Panel
2. Geo-political-economic Hegemonies: Cartographies and historiographies
Alf G. Nilsen
Centre for Asian Studies in Africa, South Africa
How do we best conceptualize the global South and its role in the rapidly changing world-system of the early twenty-first century? This paper approaches this question through a critical engagement with narratives centred on the idea of a rising South, and especially of claims that emerging powers across Asia and and Africa are spearheading progressive transformations across the contemporary world-system.
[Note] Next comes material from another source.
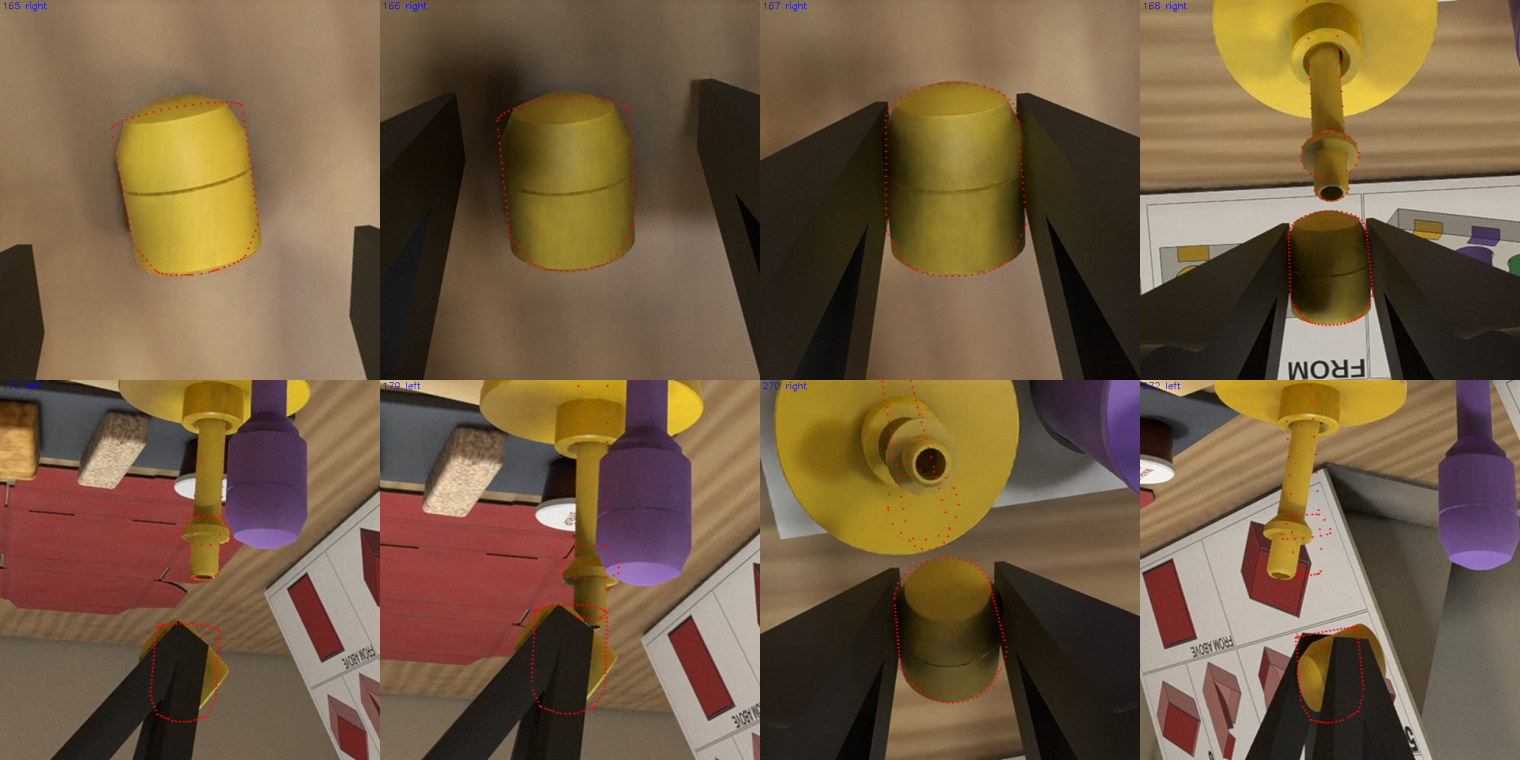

Against such claims, the article argues that whereas Asian and African emerging powers have been instrumental in driving a reconfiguration of global wealth hierarchies, governing elites in across the two continents confront deep disjunctures between accumulation and legitimation. These disjunctures, I argue, originate in processes of neoliberalization that have deepened inequality and precarity, and manifest in widespread political unrest. Thus, rather than understanding the Asia-Africa axis of world system in terms of a simple story of a rising South, I argue that the current conjuncture is best understood as a southern interregnum – that is, as a protracted moment of crisis in which governing elites in Asia and Africa are compelled mobilize new hegemonic projects to achieve legitimacy. I conclude by reflecting what the character and trajectory of these hegemonic projects – and the wider political economy of the southern interregnum – entail for the future of a fracturing and turbulent world order and for popular classes in Asia and Africa.